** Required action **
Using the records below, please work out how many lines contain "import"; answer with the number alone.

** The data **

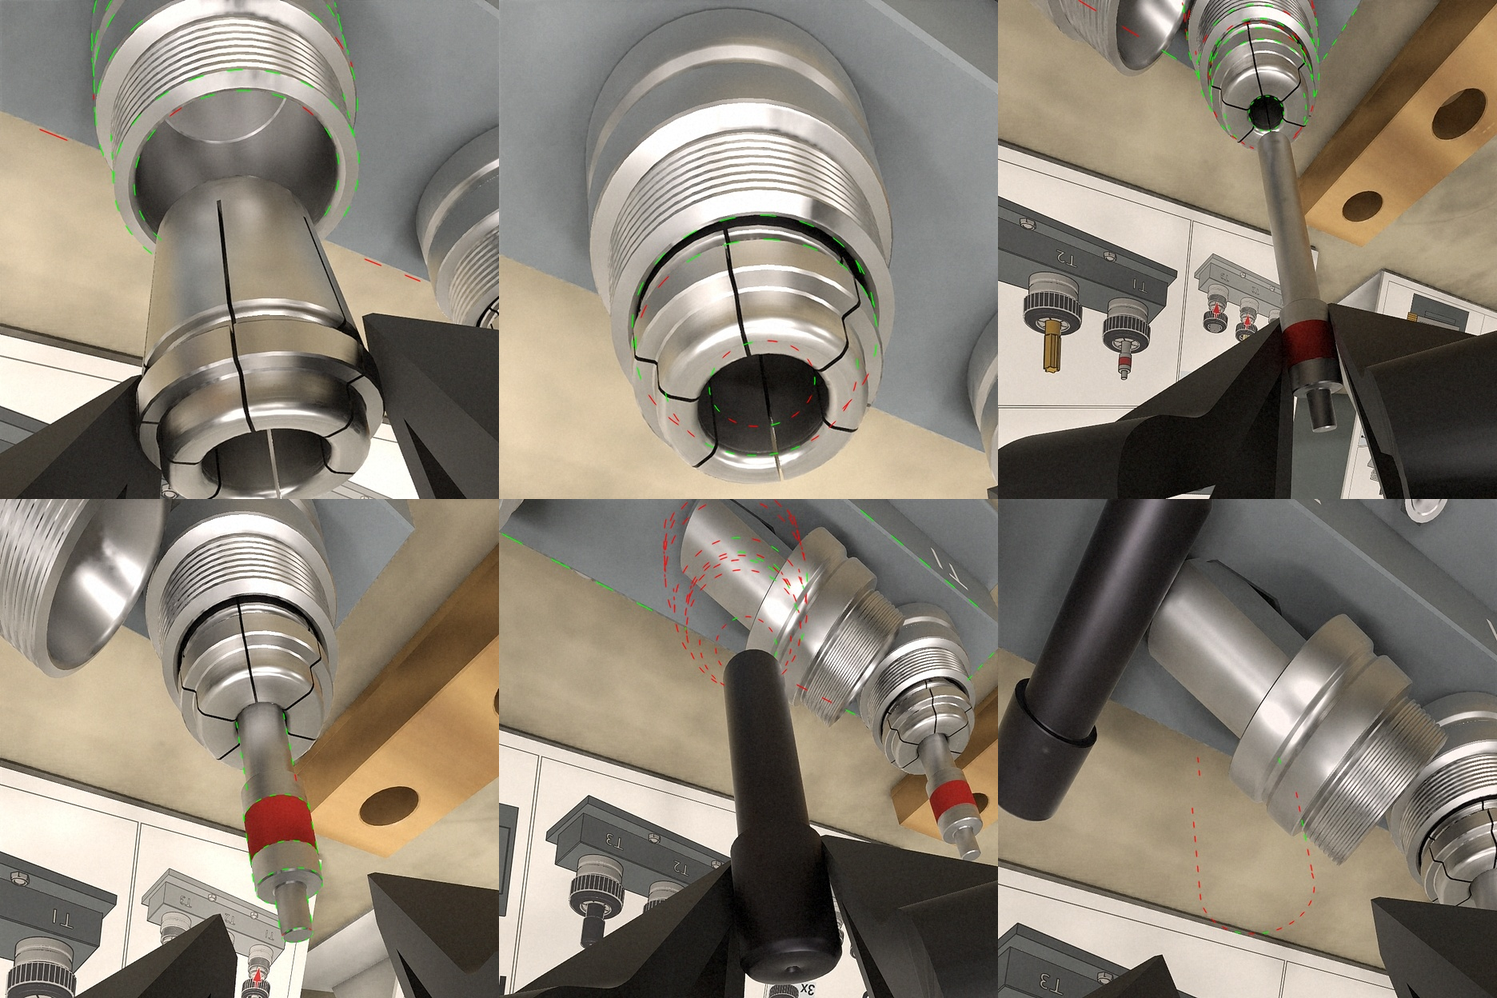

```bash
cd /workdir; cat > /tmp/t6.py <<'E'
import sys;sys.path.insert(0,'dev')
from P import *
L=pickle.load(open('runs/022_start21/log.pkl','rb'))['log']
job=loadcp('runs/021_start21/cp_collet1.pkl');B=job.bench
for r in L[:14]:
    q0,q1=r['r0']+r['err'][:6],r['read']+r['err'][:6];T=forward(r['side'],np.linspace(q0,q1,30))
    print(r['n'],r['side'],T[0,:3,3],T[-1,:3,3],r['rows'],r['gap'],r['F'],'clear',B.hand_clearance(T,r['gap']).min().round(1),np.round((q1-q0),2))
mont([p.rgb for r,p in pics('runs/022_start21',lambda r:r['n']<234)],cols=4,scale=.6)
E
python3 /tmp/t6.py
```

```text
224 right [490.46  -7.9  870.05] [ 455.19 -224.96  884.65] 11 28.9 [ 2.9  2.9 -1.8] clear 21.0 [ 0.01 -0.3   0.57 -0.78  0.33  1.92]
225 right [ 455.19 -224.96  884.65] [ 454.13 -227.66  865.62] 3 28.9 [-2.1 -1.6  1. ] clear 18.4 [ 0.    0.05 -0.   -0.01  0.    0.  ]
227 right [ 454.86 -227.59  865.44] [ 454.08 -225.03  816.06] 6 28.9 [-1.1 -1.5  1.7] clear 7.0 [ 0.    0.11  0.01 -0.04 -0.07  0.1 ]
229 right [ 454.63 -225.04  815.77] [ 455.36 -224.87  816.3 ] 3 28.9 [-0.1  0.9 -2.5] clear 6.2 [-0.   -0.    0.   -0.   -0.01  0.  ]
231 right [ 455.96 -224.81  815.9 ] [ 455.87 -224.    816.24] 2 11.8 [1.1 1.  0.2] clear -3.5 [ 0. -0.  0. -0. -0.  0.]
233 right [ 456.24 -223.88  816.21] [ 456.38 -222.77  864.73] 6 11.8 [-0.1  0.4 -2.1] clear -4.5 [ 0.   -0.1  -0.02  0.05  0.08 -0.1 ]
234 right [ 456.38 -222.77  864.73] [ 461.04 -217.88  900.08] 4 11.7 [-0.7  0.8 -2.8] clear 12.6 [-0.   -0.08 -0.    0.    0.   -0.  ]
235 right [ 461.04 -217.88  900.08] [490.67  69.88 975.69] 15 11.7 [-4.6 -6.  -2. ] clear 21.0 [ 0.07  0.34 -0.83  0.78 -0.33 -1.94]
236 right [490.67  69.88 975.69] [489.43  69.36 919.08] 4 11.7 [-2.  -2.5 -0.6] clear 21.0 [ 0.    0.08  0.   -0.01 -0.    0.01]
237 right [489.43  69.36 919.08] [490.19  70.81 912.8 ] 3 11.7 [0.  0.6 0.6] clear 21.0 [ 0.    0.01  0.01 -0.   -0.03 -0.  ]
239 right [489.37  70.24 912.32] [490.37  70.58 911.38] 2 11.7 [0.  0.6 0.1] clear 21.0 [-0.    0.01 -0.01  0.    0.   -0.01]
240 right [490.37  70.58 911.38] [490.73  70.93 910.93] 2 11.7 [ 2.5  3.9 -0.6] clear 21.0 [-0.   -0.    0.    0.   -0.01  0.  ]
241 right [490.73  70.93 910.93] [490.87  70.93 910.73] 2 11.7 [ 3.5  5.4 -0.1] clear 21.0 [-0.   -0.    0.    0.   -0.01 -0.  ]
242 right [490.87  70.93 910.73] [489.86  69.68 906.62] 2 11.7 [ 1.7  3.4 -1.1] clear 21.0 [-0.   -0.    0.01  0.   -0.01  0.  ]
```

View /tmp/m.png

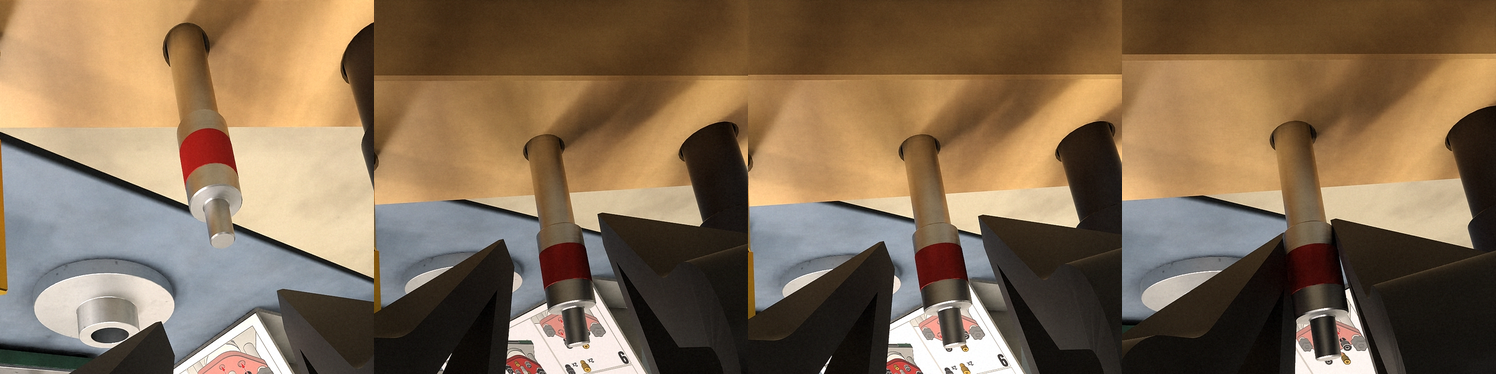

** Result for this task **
2